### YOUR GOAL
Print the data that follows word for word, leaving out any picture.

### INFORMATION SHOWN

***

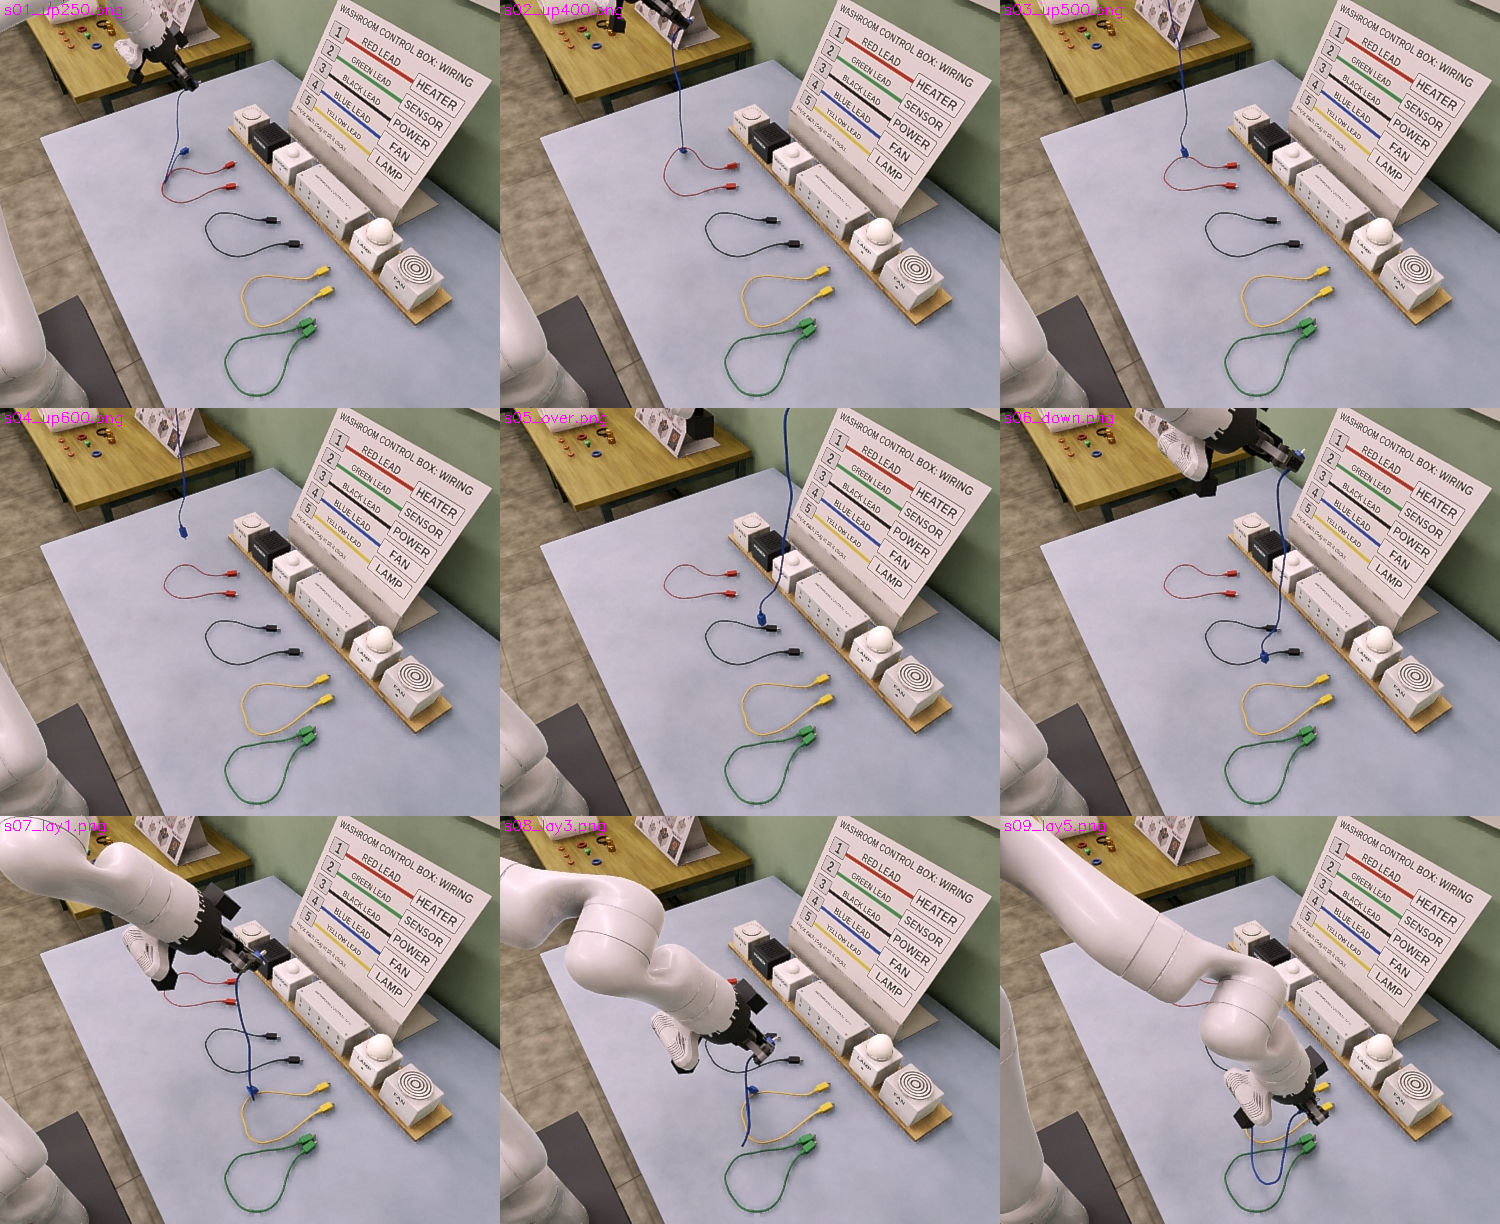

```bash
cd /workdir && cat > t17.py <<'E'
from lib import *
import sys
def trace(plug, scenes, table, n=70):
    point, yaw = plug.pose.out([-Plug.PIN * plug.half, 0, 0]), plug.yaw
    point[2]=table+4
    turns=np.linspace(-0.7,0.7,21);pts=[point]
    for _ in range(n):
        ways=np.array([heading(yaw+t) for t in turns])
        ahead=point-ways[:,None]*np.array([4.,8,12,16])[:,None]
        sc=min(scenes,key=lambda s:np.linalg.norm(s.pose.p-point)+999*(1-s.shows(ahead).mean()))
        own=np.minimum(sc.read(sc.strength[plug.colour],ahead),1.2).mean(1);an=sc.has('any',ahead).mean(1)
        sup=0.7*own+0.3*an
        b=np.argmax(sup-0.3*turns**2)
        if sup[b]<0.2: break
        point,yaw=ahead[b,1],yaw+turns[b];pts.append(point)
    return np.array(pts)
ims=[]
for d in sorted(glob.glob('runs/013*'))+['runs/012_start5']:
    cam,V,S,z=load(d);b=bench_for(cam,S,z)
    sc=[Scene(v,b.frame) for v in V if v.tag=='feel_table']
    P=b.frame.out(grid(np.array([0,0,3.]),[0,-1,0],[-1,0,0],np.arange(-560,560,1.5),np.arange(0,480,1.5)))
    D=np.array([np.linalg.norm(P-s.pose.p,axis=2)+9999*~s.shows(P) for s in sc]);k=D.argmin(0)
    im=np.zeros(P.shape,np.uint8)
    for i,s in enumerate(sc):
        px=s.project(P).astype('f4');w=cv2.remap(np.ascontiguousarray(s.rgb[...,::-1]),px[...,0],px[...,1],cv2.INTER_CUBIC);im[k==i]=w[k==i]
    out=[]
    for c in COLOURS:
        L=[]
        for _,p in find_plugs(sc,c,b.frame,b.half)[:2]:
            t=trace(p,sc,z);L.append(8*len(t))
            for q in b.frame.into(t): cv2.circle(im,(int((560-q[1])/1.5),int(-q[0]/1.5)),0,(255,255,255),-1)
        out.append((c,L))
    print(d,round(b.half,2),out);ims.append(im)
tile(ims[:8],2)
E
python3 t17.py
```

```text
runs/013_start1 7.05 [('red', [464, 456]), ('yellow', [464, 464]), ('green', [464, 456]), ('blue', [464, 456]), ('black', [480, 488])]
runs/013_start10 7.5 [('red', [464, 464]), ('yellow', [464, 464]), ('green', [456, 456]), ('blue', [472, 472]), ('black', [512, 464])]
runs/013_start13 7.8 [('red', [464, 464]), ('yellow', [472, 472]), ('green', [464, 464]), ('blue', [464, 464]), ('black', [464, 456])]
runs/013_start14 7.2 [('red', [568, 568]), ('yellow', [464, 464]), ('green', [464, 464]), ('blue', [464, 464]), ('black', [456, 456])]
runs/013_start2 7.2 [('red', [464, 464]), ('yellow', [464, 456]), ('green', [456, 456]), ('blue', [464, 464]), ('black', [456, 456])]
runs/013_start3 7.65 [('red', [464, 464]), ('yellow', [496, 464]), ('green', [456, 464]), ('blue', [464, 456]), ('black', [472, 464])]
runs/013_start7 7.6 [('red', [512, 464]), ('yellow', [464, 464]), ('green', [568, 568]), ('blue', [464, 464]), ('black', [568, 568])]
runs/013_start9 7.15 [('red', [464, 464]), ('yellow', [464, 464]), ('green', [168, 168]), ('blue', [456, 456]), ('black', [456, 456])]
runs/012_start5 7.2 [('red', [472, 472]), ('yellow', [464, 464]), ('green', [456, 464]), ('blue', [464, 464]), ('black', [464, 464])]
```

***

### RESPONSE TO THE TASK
```bash
cd /workdir && cat > t17.py <<'E'
from lib import *
import sys
def trace(plug, scenes, table, n=70):
    point, yaw = plug.pose.out([-Plug.PIN * plug.half, 0, 0]), plug.yaw
    point[2]=table+4
    turns=np.linspace(-0.7,0.7,21);pts=[point]
    for _ in range(n):
        ways=np.array([heading(yaw+t) for t in turns])
        ahead=point-ways[:,None]*np.array([4.,8,12,16])[:,None]
        sc=min(scenes,key=lambda s:np.linalg.norm(s.pose.p-point)+999*(1-s.shows(ahead).mean()))
        own=np.minimum(sc.read(sc.strength[plug.colour],ahead),1.2).mean(1);an=sc.has('any',ahead).mean(1)
        sup=0.7*own+0.3*an
        b=np.argmax(sup-0.3*turns**2)
        if sup[b]<0.2: break
        point,yaw=ahead[b,1],yaw+turns[b];pts.append(point)
    return np.array(pts)
ims=[]
for d in sorted(glob.glob('runs/013*'))+['runs/012_start5']:
    cam,V,S,z=load(d);b=bench_for(cam,S,z)
    sc=[Scene(v,b.frame) for v in V if v.tag=='feel_table']
    P=b.frame.out(grid(np.array([0,0,3.]),[0,-1,0],[-1,0,0],np.arange(-560,560,1.5),np.arange(0,480,1.5)))
    D=np.array([np.linalg.norm(P-s.pose.p,axis=2)+9999*~s.shows(P) for s in sc]);k=D.argmin(0)
    im=np.zeros(P.shape,np.uint8)
    for i,s in enumerate(sc):
        px=s.project(P).astype('f4');w=cv2.remap(np.ascontiguousarray(s.rgb[...,::-1]),px[...,0],px[...,1],cv2.INTER_CUBIC);im[k==i]=w[k==i]
    out=[]
    for c in COLOURS:
        L=[]
        for _,p in find_plugs(sc,c,b.frame,b.half)[:2]:
            t=trace(p,sc,z);L.append(8*len(t))
            for q in b.frame.into(t): cv2.circle(im,(int((560-q[1])/1.5),int(-q[0]/1.5)),0,(255,255,255),-1)
        out.append((c,L))
    print(d,round(b.half,2),out);ims.append(im)
tile(ims[:8],2)
E
python3 t17.py
```

```text
runs/013_start1 7.05 [('red', [464, 456]), ('yellow', [464, 464]), ('green', [464, 456]), ('blue', [464, 456]), ('black', [480, 488])]
runs/013_start10 7.5 [('red', [464, 464]), ('yellow', [464, 464]), ('green', [456, 456]), ('blue', [472, 472]), ('black', [512, 464])]
runs/013_start13 7.8 [('red', [464, 464]), ('yellow', [472, 472]), ('green', [464, 464]), ('blue', [464, 464]), ('black', [464, 456])]
runs/013_start14 7.2 [('red', [568, 568]), ('yellow', [464, 464]), ('green', [464, 464]), ('blue', [464, 464]), ('black', [456, 456])]
runs/013_start2 7.2 [('red', [464, 464]), ('yellow', [464, 456]), ('green', [456, 456]), ('blue', [464, 464]), ('black', [456, 456])]
runs/013_start3 7.65 [('red', [464, 464]), ('yellow', [496, 464]), ('green', [456, 464]), ('blue', [464, 456]), ('black', [472, 464])]
runs/013_start7 7.6 [('red', [512, 464]), ('yellow', [464, 464]), ('green', [568, 568]), ('blue', [464, 464]), ('black', [568, 568])]
runs/013_start9 7.15 [('red', [464, 464]), ('yellow', [464, 464]), ('green', [168, 168]), ('blue', [456, 456]), ('black', [456, 456])]
runs/012_start5 7.2 [('red', [472, 472]), ('yellow', [464, 464]), ('green', [456, 464]), ('blue', [464, 464]), ('black', [464, 464])]
```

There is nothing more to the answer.